James Bond contre Dr. Woke

Depuis sa première aventure cinématographique, en 1962, James Bond a gagné contre environ 24 méchants.  Mais c’est le dernier opus, « Mourir peut attendre » de Cary Joji Fukunaga, le 25e, qui semble avoir eu raison de sa peau.

C’est en fait hors des plateaux que James Bond a perdu son dernier combat. Un héros blanc, vous rendez-vous compte ? Qui plus est occidental et même britannique ? Cela ne fait plus très bon effet, d’autant que l’Angleterre a eu de « méchantes » colonies. Oui, trop de défauts, sans oublier un autre essentiel : il est hétérosexuel. Cela fait un peu vestige.

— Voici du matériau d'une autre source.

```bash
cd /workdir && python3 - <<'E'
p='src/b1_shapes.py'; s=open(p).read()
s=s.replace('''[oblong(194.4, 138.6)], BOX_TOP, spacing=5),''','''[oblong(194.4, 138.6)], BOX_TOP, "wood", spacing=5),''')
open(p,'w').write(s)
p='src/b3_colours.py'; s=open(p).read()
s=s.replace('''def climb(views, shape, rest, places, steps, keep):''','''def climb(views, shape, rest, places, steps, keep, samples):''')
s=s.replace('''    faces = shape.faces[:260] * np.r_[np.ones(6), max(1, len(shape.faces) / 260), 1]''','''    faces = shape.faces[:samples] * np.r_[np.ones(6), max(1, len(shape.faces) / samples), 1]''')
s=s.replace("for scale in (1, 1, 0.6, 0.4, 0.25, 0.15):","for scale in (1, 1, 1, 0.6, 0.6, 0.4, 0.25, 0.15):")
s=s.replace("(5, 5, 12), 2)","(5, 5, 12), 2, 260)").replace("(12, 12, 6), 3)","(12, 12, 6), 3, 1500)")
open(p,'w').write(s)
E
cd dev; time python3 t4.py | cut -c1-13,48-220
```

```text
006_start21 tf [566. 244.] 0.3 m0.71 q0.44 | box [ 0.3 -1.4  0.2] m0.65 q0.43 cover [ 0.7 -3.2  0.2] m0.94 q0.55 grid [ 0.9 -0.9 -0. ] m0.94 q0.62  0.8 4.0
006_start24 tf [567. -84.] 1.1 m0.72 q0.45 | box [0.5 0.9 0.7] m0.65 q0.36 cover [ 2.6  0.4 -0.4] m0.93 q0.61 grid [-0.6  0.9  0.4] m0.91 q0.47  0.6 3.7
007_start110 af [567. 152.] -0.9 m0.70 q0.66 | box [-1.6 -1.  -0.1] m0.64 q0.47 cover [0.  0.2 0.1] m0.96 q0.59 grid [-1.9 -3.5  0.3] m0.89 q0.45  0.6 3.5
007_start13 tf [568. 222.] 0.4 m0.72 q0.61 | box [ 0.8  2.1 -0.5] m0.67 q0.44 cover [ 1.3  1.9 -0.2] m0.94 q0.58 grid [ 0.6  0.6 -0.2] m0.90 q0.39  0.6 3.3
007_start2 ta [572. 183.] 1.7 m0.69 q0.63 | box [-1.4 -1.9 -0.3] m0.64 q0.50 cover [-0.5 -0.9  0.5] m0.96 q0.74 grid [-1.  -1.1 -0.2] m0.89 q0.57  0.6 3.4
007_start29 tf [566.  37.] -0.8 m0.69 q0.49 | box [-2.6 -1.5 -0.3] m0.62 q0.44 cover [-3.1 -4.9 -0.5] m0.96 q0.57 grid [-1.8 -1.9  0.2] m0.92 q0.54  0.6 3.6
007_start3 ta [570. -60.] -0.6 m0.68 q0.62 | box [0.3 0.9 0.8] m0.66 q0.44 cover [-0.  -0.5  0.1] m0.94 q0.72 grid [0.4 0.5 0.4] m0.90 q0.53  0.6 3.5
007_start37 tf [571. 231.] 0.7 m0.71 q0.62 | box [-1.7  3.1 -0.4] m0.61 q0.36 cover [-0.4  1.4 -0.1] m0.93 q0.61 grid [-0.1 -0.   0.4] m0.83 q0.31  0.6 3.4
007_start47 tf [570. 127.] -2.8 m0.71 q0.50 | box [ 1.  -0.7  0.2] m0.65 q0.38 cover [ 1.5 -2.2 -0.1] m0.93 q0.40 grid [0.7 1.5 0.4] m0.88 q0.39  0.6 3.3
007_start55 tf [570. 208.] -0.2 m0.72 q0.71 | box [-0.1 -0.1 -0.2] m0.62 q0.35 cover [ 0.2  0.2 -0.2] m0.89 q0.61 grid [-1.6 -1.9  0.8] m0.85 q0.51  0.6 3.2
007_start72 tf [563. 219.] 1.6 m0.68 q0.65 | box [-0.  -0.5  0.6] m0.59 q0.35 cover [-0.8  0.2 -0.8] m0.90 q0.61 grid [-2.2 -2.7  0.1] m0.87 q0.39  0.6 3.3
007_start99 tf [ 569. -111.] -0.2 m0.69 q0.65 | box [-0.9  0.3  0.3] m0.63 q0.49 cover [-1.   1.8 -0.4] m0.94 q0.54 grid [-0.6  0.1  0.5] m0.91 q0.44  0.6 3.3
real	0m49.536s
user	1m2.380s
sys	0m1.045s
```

Alors, pourquoi n’actionnerait-on pas le shaker (un des objets fétiches de James Bond) pour transformer l’agent secret en son total opposé, soit une femme, de couleur, pas forcément hétérosexuelle, évidemment végane et contre le réchauffement climatique ?  Cauchemar iconoclaste ?  Non, effectif dans le prochain opus, les producteurs l’ont annoncé. Plutôt que d’ajouter un matricule dérivé de la franchise, un 008 par exemple, pour caser leur nouvelle héroïne, ils ont préféré tuer le mythe… 

« I have a dream » à la sauce blanche

Imaginons l’inverse au cinéma. Que demain l’on mette, au nom de je ne sais quelle idéologie, les personnages mythiques de couleur à la sauce blanche, à la béchamel. Une version de Martin Luther King en blanc, avec Johnny Depp par exemple, ce serait génial, non ?  I haaaave a dreaaaam mais en blanc. Ou une version de Mandela avec Depardieu dans le rôle-titre.

Et pourquoi ne réaliserait-on pas un biopic sur le chanteur James Brown en super blanc, Get up get on up !, joué par l’excellent James Franco ? Ou un Ray Charles, What a wonderful world, incarné par François Cluzet, ou une Tina Turner par Mireille Mathieu ? Tout cela serait évidemment impossible. La « culture woke » n’étant pas une culture du mélange, mais bien celle d’un nouveau tri sélectif. 

Pourtant, à la vitesse où ces « idées » se propagent, la James Bond féminine sera peut-être demain un peu trop définie, voire « has been » car genrée. Au nom d’une frange de la population qui s’estimera non représentée, donc lésée et bafouée, il faudra créer un James Bond ni femme ni homme, ni blanc ni noir, ni occidental ni même rien du tout.  N’appartenant à aucun sexe, aucun pays, sans aucunes racines. Que dire d’une civilisation qui commence à triturer ses propres mythes ? 

Ulysse en femme asiatique

Imaginons que, du jour au lendemain, les Grecs aient décidé de faire d’Ulysse une femme par exemple asiatique, vivant hors de leurs contrées (pour éviter d’être taxés de chauvinisme), et refusant de combattre le Cyclope au nom de la diversité : quel en aurait été l’impact sur la vitalité, la force et l’essor de leur civilisation ? Comment les soldats et les jeunes citoyens d’Athènes, qui se revigoraient par la puissance cathartique de leurs mythes, auraient-ils réagi ?

Inutile d’envahir Athènes, elle aurait été minée de l’intérieur, prête à s’affaisser comme un château de cartes par la substitution de ses mythes, le musellement de ses philosophes, l’écroulement de toute sa métaphysique, jusqu’à envahir le Sénat et la machine judiciaire.  Athènes n’aurait été qu’un feu de paille. Elle n’aurait peut-être pas produit les Jeux olympiques, autant de soldats aguerris, de mathématiciens et d’architectes de génie, de tragédiens, de philosophes hors système (Diogène, Épicure et autres), ni ce régime politique qu’est la démocratie où la minorité se plie à la majorité.

Pour en revenir à la prochaine « James Bondette », parions qu’elle affrontera un méchant mâle blanc, créateur d’une machine à accélérer le réchauffement climatique. On comprendra que, finalement, ce sont nous les méchants, nous qui utilisons la voiture, prenons l’avion, mettons le chauffage, allumons la clim’ ou la lumière. Nous qui sommes encore des hommes et des femmes, nous qui avons encore un pays, une langue, une histoire et des mythes.